[The morphology of substance P in the human brain as determined by an immuno-histo-fluorescence study].
1980
: The application of Coon's indirect method, using antisubstance P antibodies, has permitted the immuno-histo-fluorescence study of the distribution of SP positive structures in 6 human brains. Several areas of the hemispheres and of the brainstem have shown axons of various sizes and densities exhibiting SP positive varicosities. Their topographic distribution was established for the human brain and compared with the distribution observed in the brain of the rat. Both distributions appeared very similar in the somato-sensorial systems of the spinal cord, medulla and pons, in the structures of the midbrain tectum and tegmentum as well as in those of the thalamus and hypothalamus. Substantia nigra and globus pallidus showed a large amount of substance P, in human brain as well as in the rat, but in human brain, substance P positive axons were arranged in a longitudinal peridendritic "pipe" shaped manner, particularly in the antero-external and superior part of the substantia nigra as well as in the internal segment of the globus pallidus; such "pipes" were rarely seen in the rat.
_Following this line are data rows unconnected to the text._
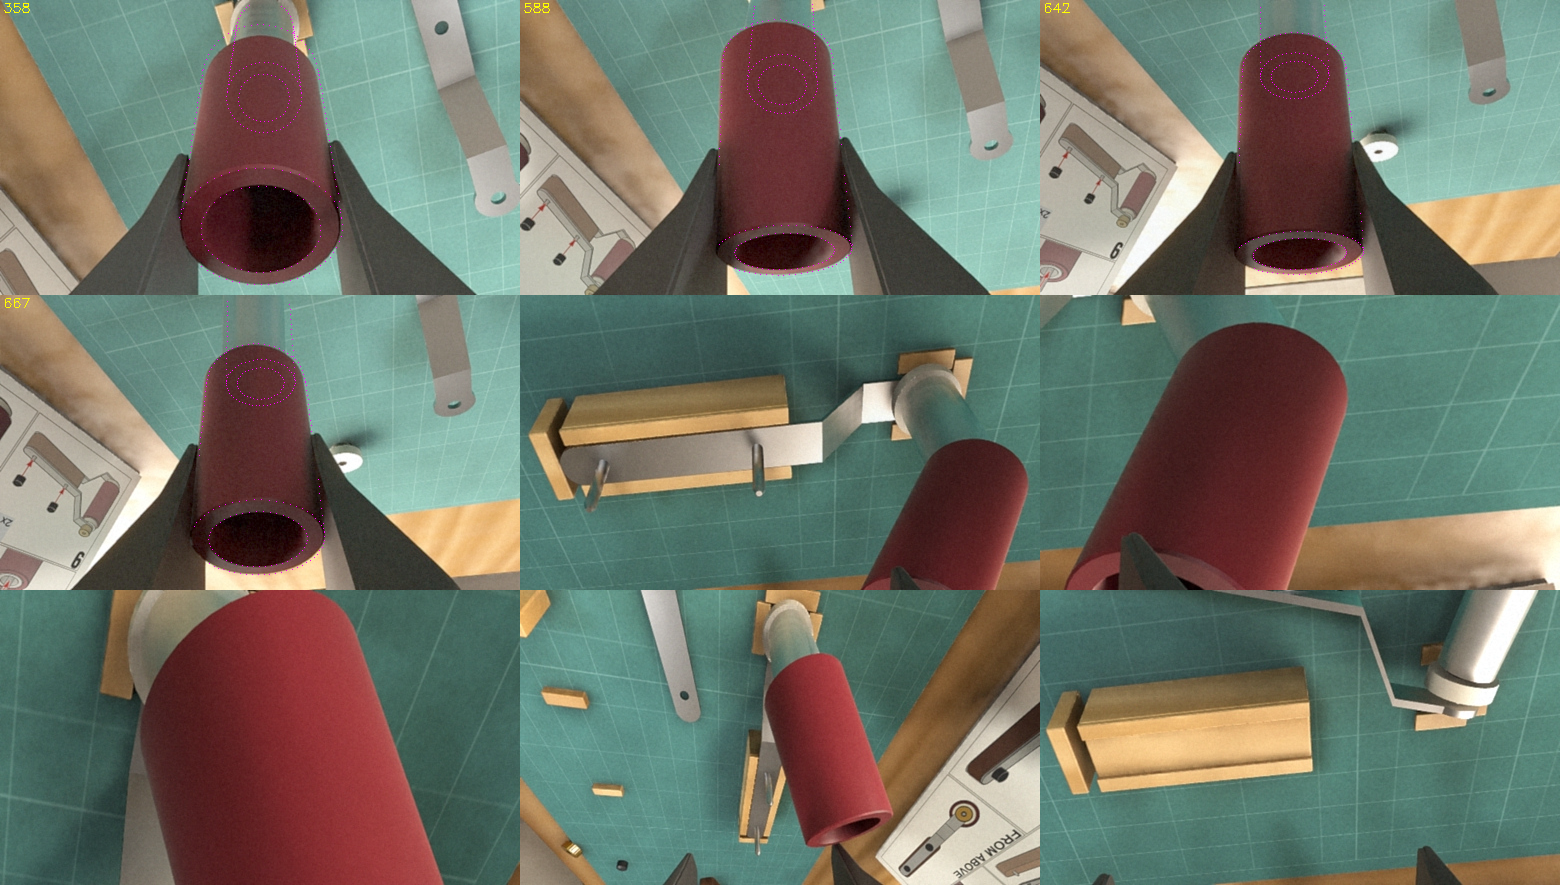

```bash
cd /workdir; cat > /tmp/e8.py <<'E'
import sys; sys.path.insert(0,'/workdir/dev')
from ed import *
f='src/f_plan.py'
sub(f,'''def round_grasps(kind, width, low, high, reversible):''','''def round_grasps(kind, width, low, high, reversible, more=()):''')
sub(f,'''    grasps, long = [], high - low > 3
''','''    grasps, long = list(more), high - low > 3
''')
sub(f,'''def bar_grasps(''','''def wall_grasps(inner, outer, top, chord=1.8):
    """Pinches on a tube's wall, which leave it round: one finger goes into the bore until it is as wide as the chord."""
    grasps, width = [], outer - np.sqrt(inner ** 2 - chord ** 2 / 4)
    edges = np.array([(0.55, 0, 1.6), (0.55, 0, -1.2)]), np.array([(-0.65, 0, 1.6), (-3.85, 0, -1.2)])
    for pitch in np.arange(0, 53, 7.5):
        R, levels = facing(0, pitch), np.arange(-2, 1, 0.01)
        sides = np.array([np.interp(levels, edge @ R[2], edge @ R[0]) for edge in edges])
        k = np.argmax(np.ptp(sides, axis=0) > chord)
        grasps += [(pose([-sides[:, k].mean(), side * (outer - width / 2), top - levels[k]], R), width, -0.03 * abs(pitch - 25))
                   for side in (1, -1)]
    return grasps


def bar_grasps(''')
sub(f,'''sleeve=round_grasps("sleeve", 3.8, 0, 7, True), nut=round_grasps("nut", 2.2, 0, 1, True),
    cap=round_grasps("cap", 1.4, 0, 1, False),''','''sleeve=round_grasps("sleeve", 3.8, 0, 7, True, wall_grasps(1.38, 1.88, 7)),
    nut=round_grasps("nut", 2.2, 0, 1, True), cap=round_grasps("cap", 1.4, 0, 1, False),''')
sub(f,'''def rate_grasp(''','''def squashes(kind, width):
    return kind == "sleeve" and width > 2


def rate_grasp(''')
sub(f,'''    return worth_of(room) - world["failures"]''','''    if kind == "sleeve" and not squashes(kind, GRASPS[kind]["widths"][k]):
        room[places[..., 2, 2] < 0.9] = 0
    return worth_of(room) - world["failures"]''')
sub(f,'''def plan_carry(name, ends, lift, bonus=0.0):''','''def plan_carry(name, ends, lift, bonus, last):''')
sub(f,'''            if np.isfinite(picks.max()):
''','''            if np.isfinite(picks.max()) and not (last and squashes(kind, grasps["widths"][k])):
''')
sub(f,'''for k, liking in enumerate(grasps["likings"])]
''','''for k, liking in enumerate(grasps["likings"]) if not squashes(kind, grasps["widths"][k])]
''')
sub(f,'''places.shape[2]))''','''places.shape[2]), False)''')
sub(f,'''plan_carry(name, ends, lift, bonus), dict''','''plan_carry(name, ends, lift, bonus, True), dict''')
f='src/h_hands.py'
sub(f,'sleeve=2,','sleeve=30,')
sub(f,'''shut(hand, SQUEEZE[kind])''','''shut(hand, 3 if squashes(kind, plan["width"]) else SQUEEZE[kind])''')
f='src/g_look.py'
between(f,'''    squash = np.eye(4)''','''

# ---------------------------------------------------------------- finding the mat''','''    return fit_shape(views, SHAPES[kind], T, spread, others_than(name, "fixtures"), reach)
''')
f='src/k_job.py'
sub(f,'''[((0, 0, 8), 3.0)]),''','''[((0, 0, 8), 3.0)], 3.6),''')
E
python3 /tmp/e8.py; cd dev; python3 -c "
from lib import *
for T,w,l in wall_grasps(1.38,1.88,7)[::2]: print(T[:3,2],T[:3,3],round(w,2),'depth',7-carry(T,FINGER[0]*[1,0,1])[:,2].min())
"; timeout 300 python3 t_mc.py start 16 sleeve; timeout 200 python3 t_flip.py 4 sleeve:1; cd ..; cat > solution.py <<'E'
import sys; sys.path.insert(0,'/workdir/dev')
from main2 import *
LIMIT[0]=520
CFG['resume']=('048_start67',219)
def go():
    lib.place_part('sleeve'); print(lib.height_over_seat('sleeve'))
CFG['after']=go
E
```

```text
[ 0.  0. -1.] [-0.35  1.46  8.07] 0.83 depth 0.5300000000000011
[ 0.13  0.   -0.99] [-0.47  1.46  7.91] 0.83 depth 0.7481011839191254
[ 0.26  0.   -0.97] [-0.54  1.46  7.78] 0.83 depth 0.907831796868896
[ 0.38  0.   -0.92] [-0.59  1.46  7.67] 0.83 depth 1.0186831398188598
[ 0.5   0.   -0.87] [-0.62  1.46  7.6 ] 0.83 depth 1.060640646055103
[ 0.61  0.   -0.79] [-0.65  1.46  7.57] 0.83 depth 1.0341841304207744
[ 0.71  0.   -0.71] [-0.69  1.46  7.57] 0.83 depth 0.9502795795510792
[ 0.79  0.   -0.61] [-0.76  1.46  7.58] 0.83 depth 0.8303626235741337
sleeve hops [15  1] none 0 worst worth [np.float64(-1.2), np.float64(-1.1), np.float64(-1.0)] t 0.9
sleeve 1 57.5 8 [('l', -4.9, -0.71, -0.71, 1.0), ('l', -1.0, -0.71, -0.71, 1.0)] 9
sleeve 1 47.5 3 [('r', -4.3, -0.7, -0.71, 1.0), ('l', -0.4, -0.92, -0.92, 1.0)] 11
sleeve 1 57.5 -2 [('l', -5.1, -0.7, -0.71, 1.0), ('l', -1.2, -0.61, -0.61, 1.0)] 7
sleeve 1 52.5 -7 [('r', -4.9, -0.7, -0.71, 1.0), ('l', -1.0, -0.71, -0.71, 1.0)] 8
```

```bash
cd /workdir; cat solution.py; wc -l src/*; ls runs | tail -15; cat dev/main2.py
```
Moreover, in man, the pallidal substance P was almost exclusively seen in the internal segment while it spreads to the external segment in the rat. Substance P was found to be scarce in the rhinencephalic and limbic structures, the amygdala and the olfactory bulb of man, contrary to their abundance in the rat, but this peculiarity could be due more to some pathological changes associated with the advanced age of the patients whose brains were studied than to an interspecific difference.